Rio LGBTQIA+
- Location: Rio de Janeiro, Brazil
- Founded: 2011
- Language: International
- Website: http://www.riolgbtqia.com.br

= Rio LGBTQIA+ Festival Internacional de Cinema =

LGBTQ film festival in Brazil

Rio LGBTQIA+ Festival Internacional de Cinema is a major annual film festival in Rio de Janeiro in Brazil, dedicated to the screening of a wide range of contemporary LGBTQIA+ films. It was established in 2011, and is screened in July each year.

The Festival states that it is focused on supporting artists and filmmakers, providing a means for creative directors to work together and collectively express themselves.

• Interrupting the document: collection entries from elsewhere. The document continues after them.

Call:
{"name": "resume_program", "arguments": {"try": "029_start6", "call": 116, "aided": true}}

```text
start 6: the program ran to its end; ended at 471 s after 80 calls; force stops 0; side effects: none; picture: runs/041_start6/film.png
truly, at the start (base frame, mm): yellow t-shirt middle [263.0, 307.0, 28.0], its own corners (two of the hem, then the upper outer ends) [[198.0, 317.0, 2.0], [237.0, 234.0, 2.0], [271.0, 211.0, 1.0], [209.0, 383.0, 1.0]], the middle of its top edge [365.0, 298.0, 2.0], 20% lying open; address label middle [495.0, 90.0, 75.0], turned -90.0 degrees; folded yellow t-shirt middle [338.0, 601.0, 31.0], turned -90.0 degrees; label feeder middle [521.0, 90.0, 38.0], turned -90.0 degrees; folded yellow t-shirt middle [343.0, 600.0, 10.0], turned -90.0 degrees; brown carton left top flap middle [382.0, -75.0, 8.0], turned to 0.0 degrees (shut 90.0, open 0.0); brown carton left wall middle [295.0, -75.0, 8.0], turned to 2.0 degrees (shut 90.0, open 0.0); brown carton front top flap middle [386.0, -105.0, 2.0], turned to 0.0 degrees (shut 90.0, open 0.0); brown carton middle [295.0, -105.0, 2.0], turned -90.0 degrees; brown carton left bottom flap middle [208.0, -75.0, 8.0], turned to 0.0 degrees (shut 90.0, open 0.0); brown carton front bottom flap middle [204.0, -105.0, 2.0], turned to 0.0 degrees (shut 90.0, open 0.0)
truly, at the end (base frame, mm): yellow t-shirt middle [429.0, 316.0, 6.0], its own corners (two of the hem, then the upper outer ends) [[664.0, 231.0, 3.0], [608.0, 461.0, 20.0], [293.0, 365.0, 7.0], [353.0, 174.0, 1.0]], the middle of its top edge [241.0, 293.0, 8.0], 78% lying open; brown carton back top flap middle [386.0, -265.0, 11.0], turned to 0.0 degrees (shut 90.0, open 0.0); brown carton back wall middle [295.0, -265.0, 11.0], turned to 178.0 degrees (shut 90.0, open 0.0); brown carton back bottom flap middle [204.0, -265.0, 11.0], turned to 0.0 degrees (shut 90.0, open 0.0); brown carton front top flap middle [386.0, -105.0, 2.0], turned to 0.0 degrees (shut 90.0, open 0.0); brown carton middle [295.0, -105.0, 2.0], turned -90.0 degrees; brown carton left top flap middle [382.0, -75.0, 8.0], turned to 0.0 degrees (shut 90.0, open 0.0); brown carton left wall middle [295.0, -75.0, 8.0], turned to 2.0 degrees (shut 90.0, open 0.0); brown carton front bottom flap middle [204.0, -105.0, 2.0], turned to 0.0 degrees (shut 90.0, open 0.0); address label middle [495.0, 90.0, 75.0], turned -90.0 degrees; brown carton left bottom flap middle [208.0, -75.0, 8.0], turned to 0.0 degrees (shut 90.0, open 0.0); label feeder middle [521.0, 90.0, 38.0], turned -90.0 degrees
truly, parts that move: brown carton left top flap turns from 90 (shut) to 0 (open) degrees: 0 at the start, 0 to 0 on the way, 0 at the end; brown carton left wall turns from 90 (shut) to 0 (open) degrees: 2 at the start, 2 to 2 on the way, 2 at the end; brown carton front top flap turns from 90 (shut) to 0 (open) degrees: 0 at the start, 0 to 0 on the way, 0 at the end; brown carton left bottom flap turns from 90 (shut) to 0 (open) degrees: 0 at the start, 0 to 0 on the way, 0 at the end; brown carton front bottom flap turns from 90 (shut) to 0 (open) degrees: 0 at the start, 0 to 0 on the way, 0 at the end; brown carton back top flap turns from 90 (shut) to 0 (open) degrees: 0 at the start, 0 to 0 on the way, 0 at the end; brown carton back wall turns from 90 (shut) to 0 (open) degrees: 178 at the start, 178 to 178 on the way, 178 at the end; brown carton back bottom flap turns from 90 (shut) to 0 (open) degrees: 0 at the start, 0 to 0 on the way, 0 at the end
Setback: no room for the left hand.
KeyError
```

The 2015 Festival lasted for ten days, and included debates, director presentations, panel discussions, Q and A sessions with production staff and screenings in a variety of locations throughout the city. It featured 124 films, 27 full-length features and 93 short films. The International Panorama section featured 18 new films, whilst the National Panorama section, focussed on Brazil, consisted of 9 new films, which were mostly documentaries. The Director And Curator of the Festival, Alexander Mello, explained that "The prevalence of documentaries has to do with the need to tell the stories of what is happening in Brazil in terms of issues surrounding sexuality... It is cinema used as a tool to combat prejudice, as a way of speaking to influential people in the community".

The award ceremony included ways for the public to participate by voting for their favourite films. The talks featured guests including directors and respected figures in the film industry.